18. Six days at the bottom of the ocean

74 12 46
                                    

I needed to do laundry.

Fuck, fuck, fuck, fuck, fuck, I needed to do laundry.

I was rushing around my apartment, trying to find the buddy of the one sock I had found while brushing my teeth and trying not to drool toothpaste on the wooden floor I had just cleaned.

I drooled toothpaste on the wooden floor I had just cleaned.

I sighed. At least I had found another sock. It was white, while the other was black, but I figured if I found a pair of grey trousers, I could tuck them into the socks as a fashion statement.

In all the madness, my phone rang.

"Ewwo?" I said, mouth full of toothpaste.

"What?"

I ran to my bathroom, spit in the sink.

"I said, hello", I said.

"Hello. So you're late again?"

It was one of my university friends, and he didn't at all sound irritated. On the contrary, there was amusement in his voice.

"Is anybody surprised?" I asked.

"No", my friend said. "When will you come?"

I came back from my closet, where I had found a pair of trousers deep within that I hadn't used in ages but they were the only pair that weren't in the laundry. They were black, not grey, but they would have to do and I had managed to find and oversized grey shirt. I looked at the digital clock on the microwave.

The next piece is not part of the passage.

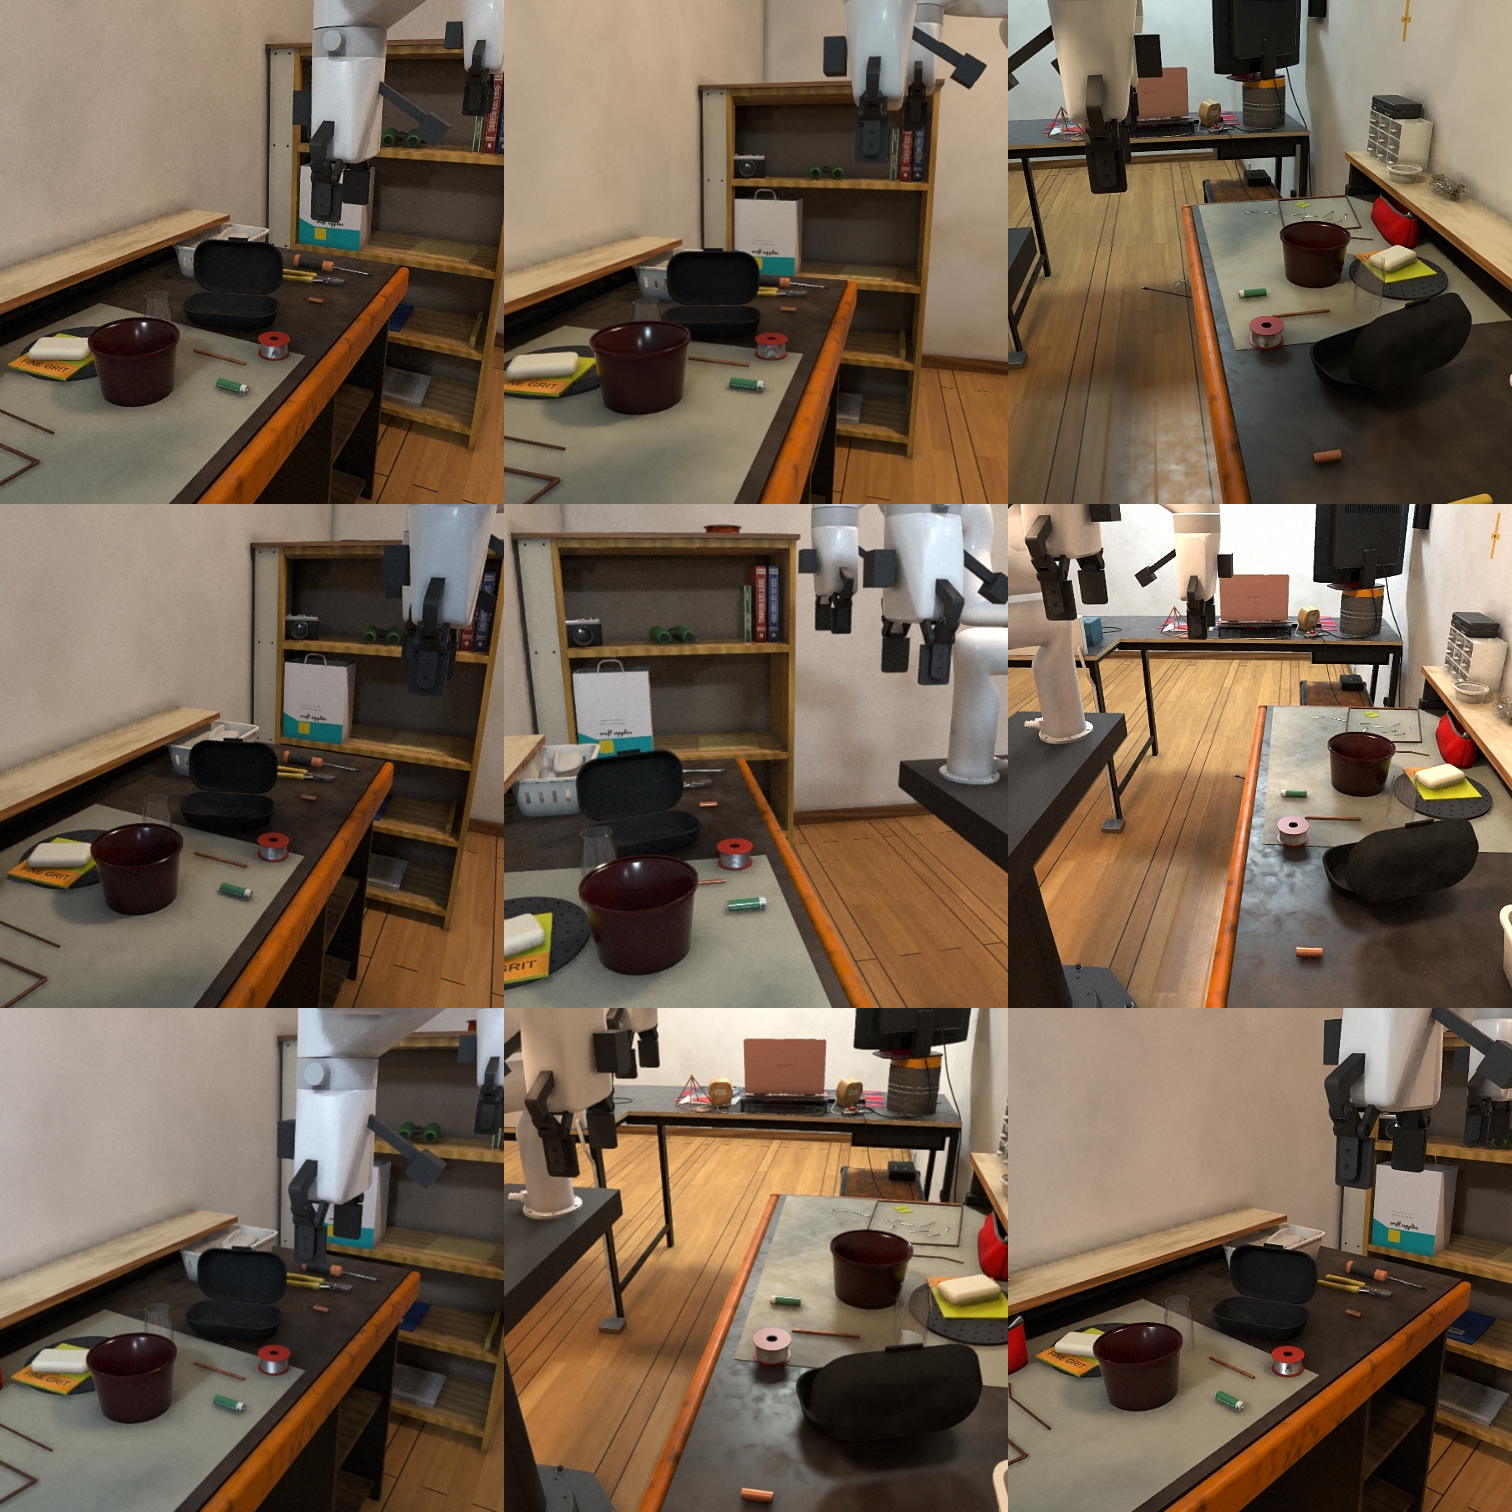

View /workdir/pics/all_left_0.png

"In fifteen minutes? So seven fifteen?"

"See you seven thirty then!" my friend said in a chirpy voice.

"You motherf-"

But he had already hung up.





It was rare, being able to see all of my friends from university at once. Most of them were busy with careers and partners and in some cases even children now, not to even mention we all lived in different places. But when we met, it was as if time had stood still and we fell back into the same easy jargon as all those years ago.

"Izuna!!" they greeted me as I came into the fancy restaurant, the prices on the menu matching all of our careers in the IT business.

My group of friends, five men and three women, had already ordered beers for themselves, but it touched me that they had ordered a glass of my favourite red wine for me. I sat down took a sip. The flavour burst in my mouth.

"Wood. Grapefruit. A touch of elderberry."

My friends gaped at me in disbelief.

"You're joking?" they asked.

"Of course I'm fucking joking. It tastes like red wine that is going to get me drunk. Thank you for choosing it for me."

We ordered together. I decided on bruschetta with pesto and olives as a starter, oven-baked parsnip and Hasselback potatoes in an umami and sour broth with grilled asparagus as a main, and a brownie filled with Brie cheese as dessert alongside a coffee drink with violet syrup. It was one of the best dinners I had had in my life. The conversation between us was easy, ranging from politics to our personal lives. I didn't have much to say about politics, but I did tell them a bit about my forest walks, about my promotion, about my new-found love of going to the cinema alone.

"Date anyone yet?" One of my friends, who sat next to me, nudged me and winked.

I looked down with a smile. I tried telling myself, once more, that they meant well, that they didn't know how much it hurt when they asked me. Strangely enough it hurt more now, when I didn't fear a life alone anymore, than it had done before, when I had been so scared of the fact that my heart seemed to have decided it had had enough. I knew that if I told my friends, they would be accepting and let go of the bantering, but I just couldn't bring myself to. Madara was the only one who knew, and I desired to keep it that way very dearly.